But when it comes to rewards, the Seminole Tribe doesn’t give much back to its gamblers unless they are high rollers.

Poker players in Las Vegas receive $2/hour in rewards that can be redeemed at the property’s restaurants. In Florida, poker players get half that. And good luck getting any comps at a table game if you aren’t betting something close to the max.

Remember those promotional dollars that were being cut in New York? There will be much less incentive to offer bonuses to bettors in the first place without competition.

Keep the barrier to entry as low as possible

The third and final factor is a bit less concrete than the first two. It requires a small balancing act from Florida regulators.

Every state requires an upfront fee to obtain a license. It fluctuates massively from state to state. In Colorado, an online sports betting license costs just $75,000. On the other hand, New York charged $25 million for market access.

New Jersey, which we already established has this whole thing figured out already, charges $100,000.

It makes me think that staying on the lower end of the spectrum is preferable.
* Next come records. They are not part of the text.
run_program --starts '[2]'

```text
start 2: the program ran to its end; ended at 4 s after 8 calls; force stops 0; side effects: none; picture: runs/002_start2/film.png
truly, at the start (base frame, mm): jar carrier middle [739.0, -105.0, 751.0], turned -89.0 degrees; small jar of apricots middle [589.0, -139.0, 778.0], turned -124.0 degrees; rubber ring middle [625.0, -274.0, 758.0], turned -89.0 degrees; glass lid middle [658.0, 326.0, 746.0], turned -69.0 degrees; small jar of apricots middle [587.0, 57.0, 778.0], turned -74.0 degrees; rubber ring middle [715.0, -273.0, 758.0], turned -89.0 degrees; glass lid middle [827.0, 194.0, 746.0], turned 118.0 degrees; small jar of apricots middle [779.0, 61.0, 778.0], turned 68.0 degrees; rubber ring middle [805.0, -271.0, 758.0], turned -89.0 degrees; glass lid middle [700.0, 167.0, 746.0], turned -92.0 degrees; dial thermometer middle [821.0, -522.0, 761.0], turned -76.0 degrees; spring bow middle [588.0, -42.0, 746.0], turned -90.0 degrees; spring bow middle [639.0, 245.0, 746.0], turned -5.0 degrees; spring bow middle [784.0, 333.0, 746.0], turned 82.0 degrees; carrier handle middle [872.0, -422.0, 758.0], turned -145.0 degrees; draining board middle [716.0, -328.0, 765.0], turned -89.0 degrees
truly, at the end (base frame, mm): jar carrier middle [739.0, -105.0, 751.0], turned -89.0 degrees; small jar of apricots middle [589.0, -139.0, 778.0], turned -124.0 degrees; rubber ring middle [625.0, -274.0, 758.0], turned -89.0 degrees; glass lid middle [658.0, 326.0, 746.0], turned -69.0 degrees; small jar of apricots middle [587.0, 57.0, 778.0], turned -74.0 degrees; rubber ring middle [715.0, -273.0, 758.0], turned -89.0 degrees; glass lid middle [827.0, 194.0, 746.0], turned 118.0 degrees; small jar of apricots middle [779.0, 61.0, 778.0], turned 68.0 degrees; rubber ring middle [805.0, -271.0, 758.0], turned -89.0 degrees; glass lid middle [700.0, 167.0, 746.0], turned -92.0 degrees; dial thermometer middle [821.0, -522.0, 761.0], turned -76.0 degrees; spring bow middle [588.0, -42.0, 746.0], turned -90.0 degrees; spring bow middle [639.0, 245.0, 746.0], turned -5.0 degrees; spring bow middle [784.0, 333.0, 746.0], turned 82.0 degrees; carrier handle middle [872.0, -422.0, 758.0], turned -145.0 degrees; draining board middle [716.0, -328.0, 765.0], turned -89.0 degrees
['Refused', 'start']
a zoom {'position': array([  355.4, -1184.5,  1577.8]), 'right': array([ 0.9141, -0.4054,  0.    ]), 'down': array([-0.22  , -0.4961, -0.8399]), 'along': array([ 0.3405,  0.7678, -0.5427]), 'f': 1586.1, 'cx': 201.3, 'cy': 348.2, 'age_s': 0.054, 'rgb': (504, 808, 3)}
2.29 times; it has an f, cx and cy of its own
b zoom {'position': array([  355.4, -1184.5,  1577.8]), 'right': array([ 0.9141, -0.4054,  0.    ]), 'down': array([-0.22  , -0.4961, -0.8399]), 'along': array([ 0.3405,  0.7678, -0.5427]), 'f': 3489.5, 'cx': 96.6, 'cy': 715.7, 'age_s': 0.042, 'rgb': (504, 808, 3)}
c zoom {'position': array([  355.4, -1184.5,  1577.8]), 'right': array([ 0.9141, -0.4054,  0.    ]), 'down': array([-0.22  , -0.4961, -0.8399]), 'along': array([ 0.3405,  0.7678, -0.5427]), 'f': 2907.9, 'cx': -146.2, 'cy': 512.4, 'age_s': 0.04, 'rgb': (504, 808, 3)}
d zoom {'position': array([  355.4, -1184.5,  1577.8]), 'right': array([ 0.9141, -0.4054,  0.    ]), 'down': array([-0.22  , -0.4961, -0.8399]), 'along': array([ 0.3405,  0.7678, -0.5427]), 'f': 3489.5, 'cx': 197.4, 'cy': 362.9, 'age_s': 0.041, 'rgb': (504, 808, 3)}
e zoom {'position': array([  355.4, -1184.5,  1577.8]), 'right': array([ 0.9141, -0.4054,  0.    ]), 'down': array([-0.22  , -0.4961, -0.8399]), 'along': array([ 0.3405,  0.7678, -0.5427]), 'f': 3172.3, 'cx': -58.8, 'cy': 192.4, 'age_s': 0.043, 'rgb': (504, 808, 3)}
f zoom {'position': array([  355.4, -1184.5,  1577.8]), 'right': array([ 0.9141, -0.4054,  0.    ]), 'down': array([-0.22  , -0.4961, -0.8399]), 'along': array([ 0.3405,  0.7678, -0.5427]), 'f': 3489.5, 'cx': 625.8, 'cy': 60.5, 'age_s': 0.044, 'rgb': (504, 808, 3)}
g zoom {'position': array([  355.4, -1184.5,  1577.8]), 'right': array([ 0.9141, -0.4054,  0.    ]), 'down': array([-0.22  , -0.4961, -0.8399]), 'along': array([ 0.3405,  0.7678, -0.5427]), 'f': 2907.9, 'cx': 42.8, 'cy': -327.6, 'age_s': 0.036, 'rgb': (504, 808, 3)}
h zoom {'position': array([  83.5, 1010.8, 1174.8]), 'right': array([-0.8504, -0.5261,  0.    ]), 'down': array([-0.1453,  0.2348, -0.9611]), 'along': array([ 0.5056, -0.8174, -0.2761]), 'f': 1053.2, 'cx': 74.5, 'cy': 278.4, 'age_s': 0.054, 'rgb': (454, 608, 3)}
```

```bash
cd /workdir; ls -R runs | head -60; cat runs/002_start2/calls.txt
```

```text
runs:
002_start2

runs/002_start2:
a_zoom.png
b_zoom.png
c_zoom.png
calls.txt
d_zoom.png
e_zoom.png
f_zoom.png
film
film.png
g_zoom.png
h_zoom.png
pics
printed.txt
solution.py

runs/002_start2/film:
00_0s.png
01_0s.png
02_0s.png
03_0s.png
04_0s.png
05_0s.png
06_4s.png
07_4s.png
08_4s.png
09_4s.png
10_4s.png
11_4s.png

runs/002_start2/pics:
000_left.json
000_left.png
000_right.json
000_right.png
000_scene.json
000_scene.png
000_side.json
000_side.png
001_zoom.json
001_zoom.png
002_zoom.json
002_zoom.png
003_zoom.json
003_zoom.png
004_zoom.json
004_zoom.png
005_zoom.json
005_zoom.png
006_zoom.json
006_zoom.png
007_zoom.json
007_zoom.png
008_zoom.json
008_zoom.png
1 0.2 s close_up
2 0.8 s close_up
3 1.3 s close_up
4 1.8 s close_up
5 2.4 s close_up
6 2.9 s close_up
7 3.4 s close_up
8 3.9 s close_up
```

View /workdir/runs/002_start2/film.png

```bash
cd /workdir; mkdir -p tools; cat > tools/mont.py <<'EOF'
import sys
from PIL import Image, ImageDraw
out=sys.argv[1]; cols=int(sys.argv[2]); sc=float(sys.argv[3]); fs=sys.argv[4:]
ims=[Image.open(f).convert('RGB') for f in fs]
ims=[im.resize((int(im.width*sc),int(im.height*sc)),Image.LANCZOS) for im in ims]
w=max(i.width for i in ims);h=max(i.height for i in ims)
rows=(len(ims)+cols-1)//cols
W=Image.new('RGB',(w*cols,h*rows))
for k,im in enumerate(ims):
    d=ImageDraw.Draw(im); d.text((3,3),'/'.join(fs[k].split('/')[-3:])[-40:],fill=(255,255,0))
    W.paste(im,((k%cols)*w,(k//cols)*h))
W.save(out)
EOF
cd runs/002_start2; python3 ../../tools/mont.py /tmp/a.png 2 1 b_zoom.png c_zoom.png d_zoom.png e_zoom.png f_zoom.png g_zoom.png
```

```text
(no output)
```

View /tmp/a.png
Especially since keeping the barrier low will also result in more operators and ultimately a more competitive market.

When Florida legalizes sports betting, there will be a ton of demand from operators trying to get a piece of the action. Since there will be so many companies clamoring to get involved, Florida doesn’t have to be the cheapest game in town. But it shouldn’t try to charge an exorbitant amount either.

I’m not smart enough to recommend an actual number, and I’d err on the cheaper side. But I also recognize that access to a market of this size is worth quite a decent sum. Just don’t try and gouge the businesses.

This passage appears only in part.